Выслушав мой рассказ, В.Г. почти гневно сказал: — Преступно вовлекать таких детей в рискованное дело. Года четыре тому назад или больше, я встречал эту девушку. Мне она не казалась такой, как вы ее нарисовали. Просто — милая девчурка, смущенная явной неправдой жизни, из нее могла бы выработаться хорошая сельская учительница. Говорят, — она болтала на допросах? Но что же она могла знать? Нет, я не могу оправдать приношение детей в жертву Ваалу политики…
Он пошел быстрее, а у меня болели ноги, я спотыкался и отставал:
— Что это вы?
— Ревматизм.
— Рановато! — О девочке вы говорили совсем неверно, на мой взгляд. А, вообще, вы хорошо рассказываете. Вот что, — попробуйте вы написать что-либо покрупнее, для журнала. Это пора сделать. Напечатают вас в журнале, — и, надеюсь, вы станете относиться к себе более серьезно!
Не помню, чтоб он еще когда-нибудь говорил со мною так обаятельно, как в это славное утро, после двух дней непрерывного дождя, среди освеженного поля.
Мы долго сидели на краю оврага у еврейского кладбища, любуясь изумрудами росы на листьях деревьев и травах, он рассказывал о трагикомической жизни евреев «черты оседлости», а под глазами его все росли тени усталости.
Было уже часов девять утра, когда мы воротились в город. Прощаясь со мною, он напомнил:
— Значит — пробуете написать большой рассказ, решено?
Я пришел домой и тотчас же сел писать «Челкаша», — рассказ одесского босяка, моего соседа по койке в больнице города Николаева, написал в два дня и послал черновик рукописи В.Г.
Через несколько дней он привел к моему патрону обиженных кем-то мужиков и, сердечно, как только он умел делать, поздравил меня:
— Вы написали недурную вещь. Даже, прямо-таки хороший рассказ! Из целого куска сделано…
Я был очень смущен его похвалой.
Вечером, сидя верхом на стуле в своем кабинетике, он оживленно говорил:
— Совсем не плохо! Вы можете создавать характеры, люди говорят и действуют у вас от себя, от своей сущности, вы умеете не вмешиваться в течение их мысли, игру чувства, — это не каждому дается! А самое хорошее в этом то, что вы цените человека таким, каков он есть. Я же говорил вам, что вы реалист.

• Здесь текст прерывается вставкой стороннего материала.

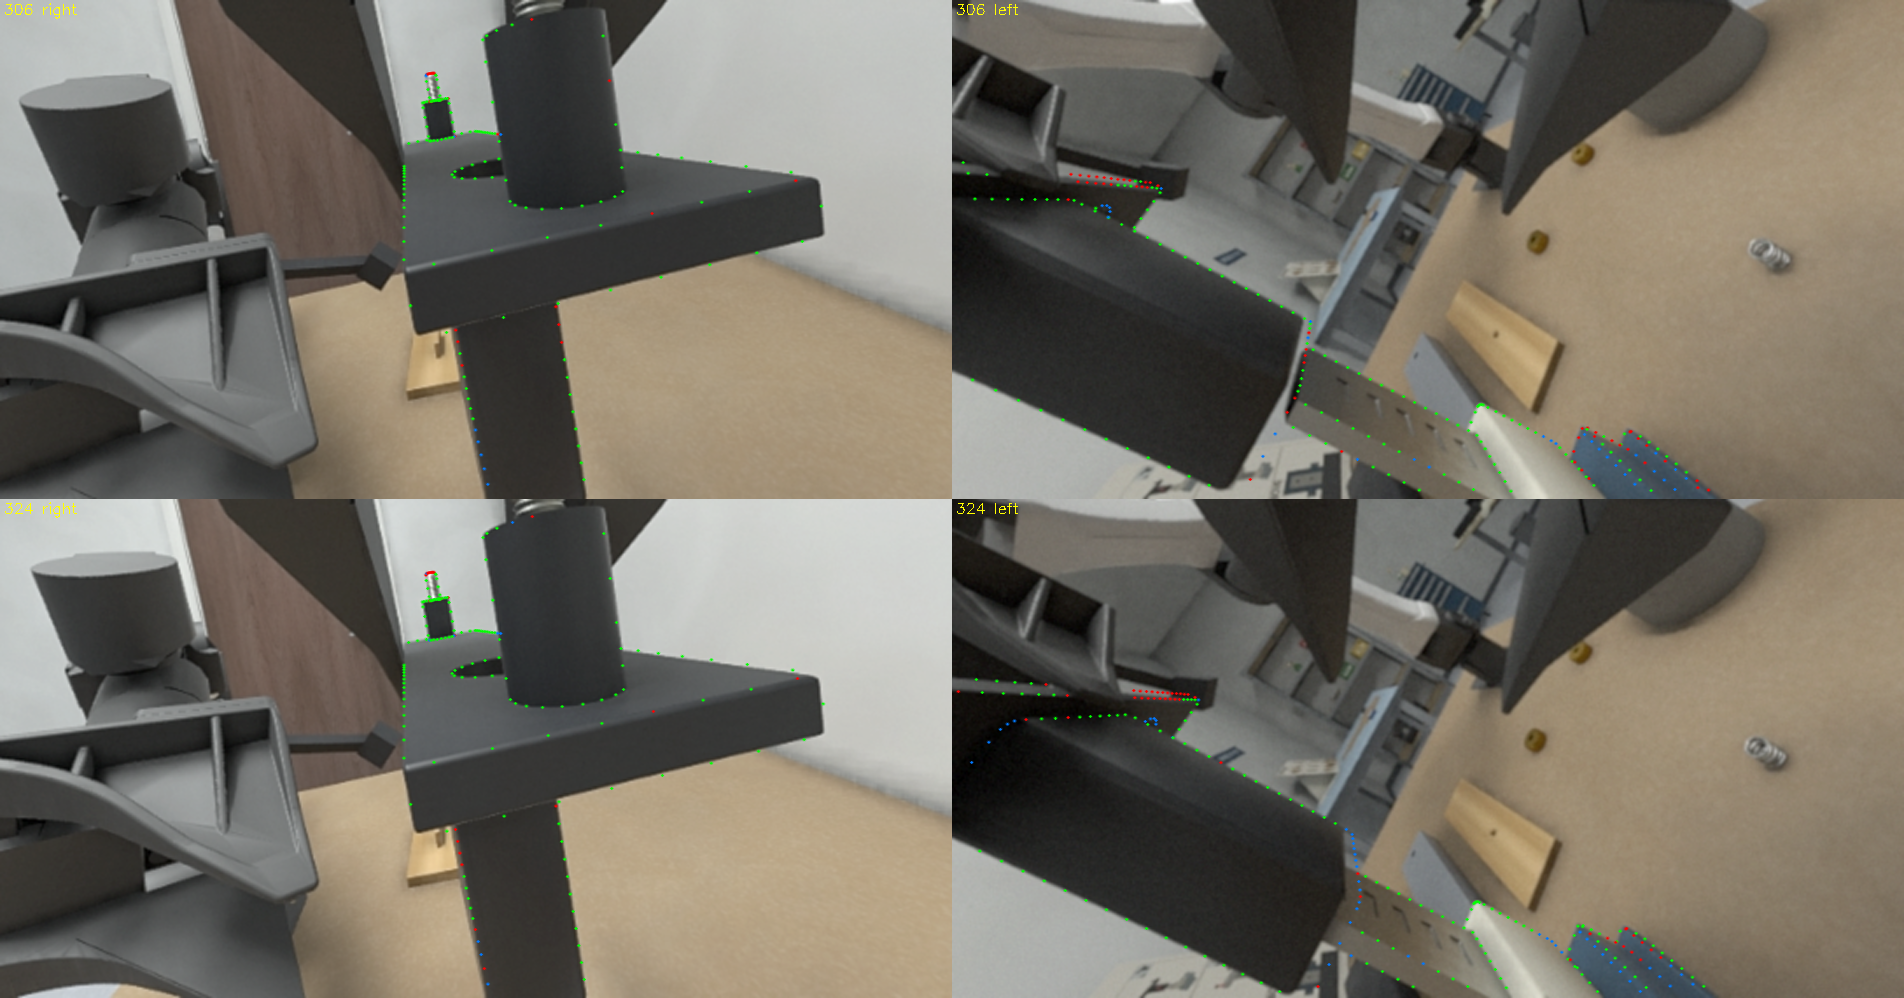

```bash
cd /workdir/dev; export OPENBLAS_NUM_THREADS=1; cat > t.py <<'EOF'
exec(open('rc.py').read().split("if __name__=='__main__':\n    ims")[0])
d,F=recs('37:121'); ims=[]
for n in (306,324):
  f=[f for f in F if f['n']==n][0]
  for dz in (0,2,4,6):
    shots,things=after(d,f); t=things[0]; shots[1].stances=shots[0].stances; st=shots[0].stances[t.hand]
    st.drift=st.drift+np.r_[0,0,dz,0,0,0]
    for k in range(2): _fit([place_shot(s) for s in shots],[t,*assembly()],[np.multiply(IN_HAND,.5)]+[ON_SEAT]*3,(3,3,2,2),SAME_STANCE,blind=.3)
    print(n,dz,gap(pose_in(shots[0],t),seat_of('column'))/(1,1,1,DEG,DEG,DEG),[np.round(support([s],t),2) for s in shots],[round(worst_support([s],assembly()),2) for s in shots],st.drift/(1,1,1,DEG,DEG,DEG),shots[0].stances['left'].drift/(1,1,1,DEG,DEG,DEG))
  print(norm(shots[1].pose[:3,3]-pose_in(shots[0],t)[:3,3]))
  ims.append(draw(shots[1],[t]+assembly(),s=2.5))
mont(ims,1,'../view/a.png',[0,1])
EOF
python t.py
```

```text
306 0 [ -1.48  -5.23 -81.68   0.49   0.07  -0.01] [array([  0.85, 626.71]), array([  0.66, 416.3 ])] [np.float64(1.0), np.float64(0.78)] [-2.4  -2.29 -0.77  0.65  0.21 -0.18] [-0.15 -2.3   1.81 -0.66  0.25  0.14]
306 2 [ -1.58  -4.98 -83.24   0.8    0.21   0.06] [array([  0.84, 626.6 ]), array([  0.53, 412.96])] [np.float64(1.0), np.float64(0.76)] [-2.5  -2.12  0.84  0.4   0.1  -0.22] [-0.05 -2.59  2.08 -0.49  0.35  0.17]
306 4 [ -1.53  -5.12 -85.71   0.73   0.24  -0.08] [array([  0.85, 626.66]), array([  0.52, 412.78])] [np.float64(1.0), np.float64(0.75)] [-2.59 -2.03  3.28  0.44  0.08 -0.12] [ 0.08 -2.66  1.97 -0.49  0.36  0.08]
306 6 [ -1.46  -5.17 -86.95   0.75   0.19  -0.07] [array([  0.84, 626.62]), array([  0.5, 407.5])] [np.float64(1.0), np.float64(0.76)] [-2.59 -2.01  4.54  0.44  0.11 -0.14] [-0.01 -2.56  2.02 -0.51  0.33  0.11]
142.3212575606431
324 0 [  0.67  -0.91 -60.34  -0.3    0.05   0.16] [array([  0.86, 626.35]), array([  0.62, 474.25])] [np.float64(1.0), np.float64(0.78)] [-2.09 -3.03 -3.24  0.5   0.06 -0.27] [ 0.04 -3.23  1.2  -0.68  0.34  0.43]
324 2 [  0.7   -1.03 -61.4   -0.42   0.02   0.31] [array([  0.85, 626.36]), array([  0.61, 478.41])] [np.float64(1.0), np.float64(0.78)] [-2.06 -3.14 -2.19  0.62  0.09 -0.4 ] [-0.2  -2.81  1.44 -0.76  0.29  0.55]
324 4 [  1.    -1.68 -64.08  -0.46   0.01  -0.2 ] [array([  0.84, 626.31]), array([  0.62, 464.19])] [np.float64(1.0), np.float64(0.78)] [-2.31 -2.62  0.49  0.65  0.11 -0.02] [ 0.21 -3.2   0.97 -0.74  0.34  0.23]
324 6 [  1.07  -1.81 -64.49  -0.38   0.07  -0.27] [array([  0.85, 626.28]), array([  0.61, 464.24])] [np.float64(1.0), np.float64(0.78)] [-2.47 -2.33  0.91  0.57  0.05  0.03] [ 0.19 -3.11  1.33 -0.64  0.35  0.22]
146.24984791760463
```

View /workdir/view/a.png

Но, подумав и усмехаясь, он добавил:
— Но, в то же время — романтик! И, вот что, — вы сидите здесь не более четверти часа, а курите уже четвертую папиросу…
— Очень волнуюсь…
— Напрасно. Вы и всегда какой-то взволнованный, поэтому, видимо, о вас и говорят, что вы много пьете. Костей у вас много, мяса — нет, курите — не нужно, без удовольствия, — что это с вами?
— Не знаю.
— А — пьете много, — есть слух.
— Врут.
— И какие-то оргии у вас там…
Посмеиваясь, пытливо поглядывая на меня, он рассказал несколько, не плохо сделанных, сплетен обо мне.
Потом, памятно, сказал:
— Когда кто-нибудь немножко высовывается вперед, его — на всякий случай — бьют по голове, — это изречение одного студента Петровца. — Ну, так пустяки — в сторону, как бы они ни были любезны вам. «Челкаша» напечатаем в «Русском Богатстве» да еще на первом месте, это некоторая отличка и честь. В рукописи у вас есть несколько столкновений с грамматикой, очень невыгодных для нее, я это поправил. Больше ничего не трогал, — хотите взглянуть?
Я отказался, конечно.
Расхаживая по тесной комнате, потирая руки, он сказал:
— Радует меня удача ваша.
Я чувствовал обаятельную искренность этой радости, и любовался человеком, который говорит о литературе, точно о женщине, любимой им спокойной, крепкой любовью, — навсегда. Незабвенно хорошо было мне в этот час, с этим лоцманом, я молча следил за его глазами, — в них сияло так много милой радости о человеке.
Радость о человеке — ее так редко испытывают люди, а ведь это величайшая радость на земле.
Короленко остановился против меня, положил тяжелые руки свои на плечи мне.
— Слушайте, — не уехать ли вам отсюда? Например, в Самару? Там у меня есть знакомый в «Самарской газете» — хотите, я напишу ему, чтоб он дал вам работу? Писать?
— Разве я кому-то мешаю здесь?
— Вам мешают.
Было ясно, что он верит рассказам о моем пьянстве, «оргиях в бане» и вообще о «порочной» жизни моей, — главнейшим пороком ее была нищета. Настойчивые советы В.Г. мне — уехать из города несколько обижали, но, в то же время, его желание извлечь меня из «недр порока» трогало за сердце.
Взволнованный, я рассказал ему, как живу, он молча выслушал, нахмурился, пожал плечами.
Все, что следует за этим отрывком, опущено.